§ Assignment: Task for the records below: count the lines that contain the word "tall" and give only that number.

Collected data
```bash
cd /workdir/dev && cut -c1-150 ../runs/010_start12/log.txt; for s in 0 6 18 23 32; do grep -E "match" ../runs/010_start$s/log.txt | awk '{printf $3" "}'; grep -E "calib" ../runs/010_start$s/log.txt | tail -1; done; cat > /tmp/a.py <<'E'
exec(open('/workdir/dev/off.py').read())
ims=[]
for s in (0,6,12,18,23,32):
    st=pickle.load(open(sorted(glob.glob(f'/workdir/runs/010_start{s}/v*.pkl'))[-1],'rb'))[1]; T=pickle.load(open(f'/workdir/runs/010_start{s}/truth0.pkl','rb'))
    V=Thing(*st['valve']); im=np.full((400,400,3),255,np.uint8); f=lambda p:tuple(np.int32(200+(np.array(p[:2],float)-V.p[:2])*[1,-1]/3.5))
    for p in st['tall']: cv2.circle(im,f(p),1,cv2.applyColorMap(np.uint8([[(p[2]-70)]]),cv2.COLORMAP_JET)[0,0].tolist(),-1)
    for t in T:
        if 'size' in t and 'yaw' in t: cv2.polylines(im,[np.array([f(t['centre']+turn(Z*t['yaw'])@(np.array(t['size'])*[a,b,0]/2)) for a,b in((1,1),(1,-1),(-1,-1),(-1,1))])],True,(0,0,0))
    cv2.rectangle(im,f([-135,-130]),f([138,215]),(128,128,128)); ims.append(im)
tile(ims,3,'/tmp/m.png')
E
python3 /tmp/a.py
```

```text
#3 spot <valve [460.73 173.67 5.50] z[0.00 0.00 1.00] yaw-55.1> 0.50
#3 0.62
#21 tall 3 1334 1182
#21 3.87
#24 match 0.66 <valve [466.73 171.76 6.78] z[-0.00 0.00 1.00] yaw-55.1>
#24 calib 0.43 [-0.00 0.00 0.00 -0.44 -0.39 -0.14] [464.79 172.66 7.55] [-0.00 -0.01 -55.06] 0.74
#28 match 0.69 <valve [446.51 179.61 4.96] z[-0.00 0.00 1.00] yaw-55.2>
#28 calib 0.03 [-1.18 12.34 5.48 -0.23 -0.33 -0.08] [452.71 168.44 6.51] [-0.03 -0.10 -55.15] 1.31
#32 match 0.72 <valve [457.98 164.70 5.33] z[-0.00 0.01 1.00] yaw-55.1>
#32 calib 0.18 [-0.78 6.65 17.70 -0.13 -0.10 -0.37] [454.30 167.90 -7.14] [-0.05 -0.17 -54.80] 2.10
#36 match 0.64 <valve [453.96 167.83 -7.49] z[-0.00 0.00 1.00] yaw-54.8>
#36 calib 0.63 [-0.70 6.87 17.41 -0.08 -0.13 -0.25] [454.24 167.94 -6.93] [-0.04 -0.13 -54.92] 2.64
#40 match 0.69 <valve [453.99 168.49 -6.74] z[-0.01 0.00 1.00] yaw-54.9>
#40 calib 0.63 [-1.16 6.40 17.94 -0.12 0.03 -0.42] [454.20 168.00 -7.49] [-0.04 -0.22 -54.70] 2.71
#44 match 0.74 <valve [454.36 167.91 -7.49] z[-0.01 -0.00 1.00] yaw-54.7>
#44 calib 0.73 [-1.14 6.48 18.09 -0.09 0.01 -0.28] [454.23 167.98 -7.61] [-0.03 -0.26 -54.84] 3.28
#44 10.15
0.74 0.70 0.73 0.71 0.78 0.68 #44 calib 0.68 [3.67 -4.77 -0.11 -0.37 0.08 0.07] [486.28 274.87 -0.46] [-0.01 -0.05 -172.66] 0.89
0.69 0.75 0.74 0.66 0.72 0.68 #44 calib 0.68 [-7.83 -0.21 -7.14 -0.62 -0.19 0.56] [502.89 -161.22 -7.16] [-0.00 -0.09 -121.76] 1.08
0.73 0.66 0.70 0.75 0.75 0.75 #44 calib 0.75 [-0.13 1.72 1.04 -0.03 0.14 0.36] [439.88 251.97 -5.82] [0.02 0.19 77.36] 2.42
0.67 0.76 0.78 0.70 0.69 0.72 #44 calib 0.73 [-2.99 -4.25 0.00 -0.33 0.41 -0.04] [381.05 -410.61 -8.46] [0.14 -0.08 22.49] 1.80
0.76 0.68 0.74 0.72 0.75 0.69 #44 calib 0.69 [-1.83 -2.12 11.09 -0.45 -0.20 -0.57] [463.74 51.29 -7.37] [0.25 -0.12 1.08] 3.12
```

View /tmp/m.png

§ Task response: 2